In 1944, a Jewish couple in Paris desperately awaits news of their missing family. More than 70 years later, the couple's great-grandchildren find themselves facing the same question as their ancestors: "Are we safe?" Following five generations of a French-Jewish family, Prayer for the French Republic is a sweeping look at history, home, and the effects of an ancient hatred. Winner of the 2022 Drama Desk and Outer Critics Circle Awards for Best New Off-Broadway Play, this celebrated work is from the author of Bad Jews and Significant Other.
• Prayer for the French Republic is a co-production with Theater Wit.
“Two years ago David Cromer, a Northlight alumnus who directed the original production of Prayer for the French Republic, texted me to say I should see his production at Manhattan Theatre Club and then produce it at Northlight,” says Artistic Director BJ Jones. “I jumped on a plane and caught a full house matinee. Taking place in 2016-2017, I found it provocative, moving, thoughtful, and timely. The audience was in tears at the end, and I knew we needed to bring it to our stage. Fortunately, Jeremy Wechsler of Theatre Wit felt the same way, and his relationship with the playwright Josh Harmon gave us both the opportunity to present this important work.”

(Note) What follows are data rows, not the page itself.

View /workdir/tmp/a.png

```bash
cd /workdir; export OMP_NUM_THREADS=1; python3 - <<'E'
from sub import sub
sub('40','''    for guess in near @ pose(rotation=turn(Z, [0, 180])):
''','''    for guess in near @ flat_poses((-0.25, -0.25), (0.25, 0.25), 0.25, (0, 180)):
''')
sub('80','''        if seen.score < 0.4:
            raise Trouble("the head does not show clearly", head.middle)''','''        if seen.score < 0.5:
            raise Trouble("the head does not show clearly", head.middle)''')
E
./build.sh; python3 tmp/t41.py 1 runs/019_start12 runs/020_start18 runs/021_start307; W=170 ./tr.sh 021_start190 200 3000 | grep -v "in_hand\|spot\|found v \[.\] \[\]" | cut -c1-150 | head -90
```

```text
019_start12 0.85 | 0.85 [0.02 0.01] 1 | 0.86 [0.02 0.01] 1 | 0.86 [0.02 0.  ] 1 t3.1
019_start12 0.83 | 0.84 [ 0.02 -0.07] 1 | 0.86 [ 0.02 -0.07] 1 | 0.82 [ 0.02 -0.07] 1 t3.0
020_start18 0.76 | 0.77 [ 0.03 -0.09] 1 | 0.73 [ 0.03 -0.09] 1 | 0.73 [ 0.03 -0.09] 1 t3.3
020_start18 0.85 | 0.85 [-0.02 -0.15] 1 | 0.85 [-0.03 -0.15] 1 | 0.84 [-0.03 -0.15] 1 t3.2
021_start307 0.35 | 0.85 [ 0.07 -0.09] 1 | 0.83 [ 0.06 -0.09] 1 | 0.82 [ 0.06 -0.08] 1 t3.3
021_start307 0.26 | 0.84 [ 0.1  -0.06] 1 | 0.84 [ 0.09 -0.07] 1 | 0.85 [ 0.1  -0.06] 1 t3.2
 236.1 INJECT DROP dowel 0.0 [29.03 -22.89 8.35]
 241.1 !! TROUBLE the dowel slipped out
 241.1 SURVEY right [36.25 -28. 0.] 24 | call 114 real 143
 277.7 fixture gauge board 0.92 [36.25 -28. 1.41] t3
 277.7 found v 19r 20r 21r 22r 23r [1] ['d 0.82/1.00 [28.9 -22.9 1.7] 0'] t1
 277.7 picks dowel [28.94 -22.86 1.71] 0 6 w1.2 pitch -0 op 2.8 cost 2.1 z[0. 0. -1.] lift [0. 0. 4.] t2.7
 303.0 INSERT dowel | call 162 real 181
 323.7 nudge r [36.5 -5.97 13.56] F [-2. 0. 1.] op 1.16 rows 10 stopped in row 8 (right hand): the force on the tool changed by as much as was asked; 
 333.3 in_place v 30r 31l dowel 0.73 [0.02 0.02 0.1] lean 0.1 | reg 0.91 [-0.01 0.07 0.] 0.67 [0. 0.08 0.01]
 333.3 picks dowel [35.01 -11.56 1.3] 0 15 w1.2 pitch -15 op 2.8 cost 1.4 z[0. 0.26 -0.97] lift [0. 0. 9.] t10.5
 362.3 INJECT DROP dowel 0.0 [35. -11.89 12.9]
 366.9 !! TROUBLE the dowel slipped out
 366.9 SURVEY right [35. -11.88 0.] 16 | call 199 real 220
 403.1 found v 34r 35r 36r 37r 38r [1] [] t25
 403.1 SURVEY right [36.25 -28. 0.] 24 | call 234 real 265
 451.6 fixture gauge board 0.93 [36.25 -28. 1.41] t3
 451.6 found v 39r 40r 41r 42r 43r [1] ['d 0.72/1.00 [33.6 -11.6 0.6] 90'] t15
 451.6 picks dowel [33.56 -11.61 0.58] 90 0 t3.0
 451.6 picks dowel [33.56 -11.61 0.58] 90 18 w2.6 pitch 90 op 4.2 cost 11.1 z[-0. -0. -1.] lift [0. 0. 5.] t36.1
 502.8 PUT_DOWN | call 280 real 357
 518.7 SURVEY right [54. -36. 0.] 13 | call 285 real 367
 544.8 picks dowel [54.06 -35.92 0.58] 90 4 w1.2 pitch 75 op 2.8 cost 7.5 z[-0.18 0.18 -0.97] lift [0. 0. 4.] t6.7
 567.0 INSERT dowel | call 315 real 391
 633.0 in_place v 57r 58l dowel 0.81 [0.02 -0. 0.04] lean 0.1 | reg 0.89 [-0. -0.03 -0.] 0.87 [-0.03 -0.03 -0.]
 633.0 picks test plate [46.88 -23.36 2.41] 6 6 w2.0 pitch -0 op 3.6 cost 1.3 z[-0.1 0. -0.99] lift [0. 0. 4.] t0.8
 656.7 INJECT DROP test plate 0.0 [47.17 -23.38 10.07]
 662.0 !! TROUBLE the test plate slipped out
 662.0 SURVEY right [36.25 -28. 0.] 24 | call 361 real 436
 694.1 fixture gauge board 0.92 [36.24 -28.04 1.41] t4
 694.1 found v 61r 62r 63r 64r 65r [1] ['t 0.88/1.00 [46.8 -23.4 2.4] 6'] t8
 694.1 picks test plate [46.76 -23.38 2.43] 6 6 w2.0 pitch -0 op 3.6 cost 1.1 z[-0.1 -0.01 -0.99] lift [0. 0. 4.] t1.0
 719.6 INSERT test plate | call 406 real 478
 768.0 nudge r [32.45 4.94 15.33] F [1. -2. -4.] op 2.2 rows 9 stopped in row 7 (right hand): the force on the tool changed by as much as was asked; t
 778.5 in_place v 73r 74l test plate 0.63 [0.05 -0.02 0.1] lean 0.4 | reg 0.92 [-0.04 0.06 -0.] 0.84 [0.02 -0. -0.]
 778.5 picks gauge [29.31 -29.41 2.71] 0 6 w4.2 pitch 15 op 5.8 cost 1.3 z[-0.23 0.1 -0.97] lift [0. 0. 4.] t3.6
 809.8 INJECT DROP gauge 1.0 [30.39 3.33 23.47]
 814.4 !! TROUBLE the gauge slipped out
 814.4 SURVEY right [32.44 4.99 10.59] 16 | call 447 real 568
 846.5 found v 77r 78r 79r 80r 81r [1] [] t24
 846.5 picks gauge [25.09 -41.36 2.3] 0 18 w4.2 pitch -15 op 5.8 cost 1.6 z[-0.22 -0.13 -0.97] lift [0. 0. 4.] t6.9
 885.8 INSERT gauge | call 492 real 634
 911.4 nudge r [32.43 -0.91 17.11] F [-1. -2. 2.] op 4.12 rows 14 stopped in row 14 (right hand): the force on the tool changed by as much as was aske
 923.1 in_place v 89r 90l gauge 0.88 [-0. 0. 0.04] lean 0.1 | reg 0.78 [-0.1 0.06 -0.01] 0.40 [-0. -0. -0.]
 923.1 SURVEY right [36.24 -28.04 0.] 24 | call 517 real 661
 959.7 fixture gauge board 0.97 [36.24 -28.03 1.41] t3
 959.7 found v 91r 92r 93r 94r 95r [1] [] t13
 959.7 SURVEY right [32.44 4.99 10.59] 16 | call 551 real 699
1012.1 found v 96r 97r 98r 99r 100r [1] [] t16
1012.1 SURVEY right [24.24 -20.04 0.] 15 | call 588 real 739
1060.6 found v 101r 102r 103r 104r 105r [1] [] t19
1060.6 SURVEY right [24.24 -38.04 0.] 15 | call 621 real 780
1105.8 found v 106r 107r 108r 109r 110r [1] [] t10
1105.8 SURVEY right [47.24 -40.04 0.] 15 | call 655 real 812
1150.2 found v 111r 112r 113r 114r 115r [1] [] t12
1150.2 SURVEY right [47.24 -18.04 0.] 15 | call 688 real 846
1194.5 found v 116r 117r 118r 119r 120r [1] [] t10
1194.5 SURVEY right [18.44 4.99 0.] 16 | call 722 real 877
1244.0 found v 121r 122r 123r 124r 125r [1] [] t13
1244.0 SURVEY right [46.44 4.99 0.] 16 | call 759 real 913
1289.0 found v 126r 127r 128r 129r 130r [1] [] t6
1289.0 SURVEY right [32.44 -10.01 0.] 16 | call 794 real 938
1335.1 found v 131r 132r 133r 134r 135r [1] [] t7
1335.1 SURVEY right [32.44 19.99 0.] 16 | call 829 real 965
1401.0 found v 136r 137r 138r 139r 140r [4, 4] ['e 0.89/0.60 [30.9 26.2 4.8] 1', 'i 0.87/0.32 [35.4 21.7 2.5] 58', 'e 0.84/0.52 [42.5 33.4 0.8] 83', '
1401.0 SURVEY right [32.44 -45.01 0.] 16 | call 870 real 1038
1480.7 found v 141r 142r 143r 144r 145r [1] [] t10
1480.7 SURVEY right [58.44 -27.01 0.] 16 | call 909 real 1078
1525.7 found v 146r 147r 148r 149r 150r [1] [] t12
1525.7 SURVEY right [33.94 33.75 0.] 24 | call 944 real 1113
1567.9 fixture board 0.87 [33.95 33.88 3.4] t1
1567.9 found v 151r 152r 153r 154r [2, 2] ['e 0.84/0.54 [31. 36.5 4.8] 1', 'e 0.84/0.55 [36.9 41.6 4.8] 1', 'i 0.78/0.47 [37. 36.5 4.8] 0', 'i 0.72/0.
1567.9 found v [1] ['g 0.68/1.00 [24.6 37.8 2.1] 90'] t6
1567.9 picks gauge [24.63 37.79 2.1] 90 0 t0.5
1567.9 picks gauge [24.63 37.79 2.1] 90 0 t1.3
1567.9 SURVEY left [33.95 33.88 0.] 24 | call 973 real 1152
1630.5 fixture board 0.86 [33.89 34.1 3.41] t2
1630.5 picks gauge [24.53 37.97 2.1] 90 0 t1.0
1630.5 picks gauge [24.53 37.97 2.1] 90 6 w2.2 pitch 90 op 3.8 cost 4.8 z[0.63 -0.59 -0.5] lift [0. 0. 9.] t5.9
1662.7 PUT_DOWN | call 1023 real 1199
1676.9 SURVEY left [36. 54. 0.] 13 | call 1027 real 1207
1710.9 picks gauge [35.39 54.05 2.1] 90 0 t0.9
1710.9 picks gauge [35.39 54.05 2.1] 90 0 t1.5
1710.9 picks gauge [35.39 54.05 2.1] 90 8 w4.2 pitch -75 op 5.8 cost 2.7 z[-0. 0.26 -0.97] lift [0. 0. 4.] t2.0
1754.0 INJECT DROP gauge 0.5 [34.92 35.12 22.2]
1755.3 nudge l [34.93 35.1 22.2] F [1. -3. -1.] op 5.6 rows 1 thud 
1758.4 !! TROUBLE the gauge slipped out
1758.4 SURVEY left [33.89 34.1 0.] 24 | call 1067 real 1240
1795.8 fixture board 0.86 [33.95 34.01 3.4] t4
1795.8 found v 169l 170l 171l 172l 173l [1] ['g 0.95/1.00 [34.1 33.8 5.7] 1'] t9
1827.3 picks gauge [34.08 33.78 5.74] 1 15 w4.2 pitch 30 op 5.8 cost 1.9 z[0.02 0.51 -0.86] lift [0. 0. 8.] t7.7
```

Jones continues, “What makes it special is the examination of anti-Semitism over decades and its impact on one family. The haunting question posed in the play by Pierre, the grandfather, that rings out over the years is, ‘Why do they hate us?’ And the elusive answers are a hundredfold. After the Charlie Hebdo Incident in 2015, the Prime Minister of France said, ‘If 100,000 Frenchmen of Spanish origin were to leave, I would never say that France is no longer France. But if 100,000 Jews leave, France will no longer be France. The French Republic will be judged a failure.’”
• The Off-Broadway production of Prayer for the French Republic won the 2022 Drama Desk Award for Outstanding Play, with the Broadway production earing three Tony Award nominations including Best Play.
Jeremy Wechsler adds, "Joshua Harmon has an uncanny ability to write to the future. I’ve been working on this show since 2018 and, as a Jew in America, I am asking questions today I have never asked myself. The play's central question is simple: Am I safe here? For those of us in cultural minorities, that question is never far away. Watching Charlottesville in 2017 was a jolt—those Nazis felt closer, bolder, and more numerous than I’d ever imagined. I wondered: If I lived there, how safe would I feel? How secure is the promise of assimilation? Prayer is set in France, but its tensions hit close to the bone here in America. My anxiety hasn’t eased. Rhetoric from the current administration is chillingly reminiscent of 1940s Vichy France, with an upswing in the same racist tropes that fueled 20th-century fascism. In the U.S., far-right movements flourish—I can’t forget hearing about ‘good people on both sides’ in 2017. And I believe you only have to look at a movement’s fellow travelers to understand its core."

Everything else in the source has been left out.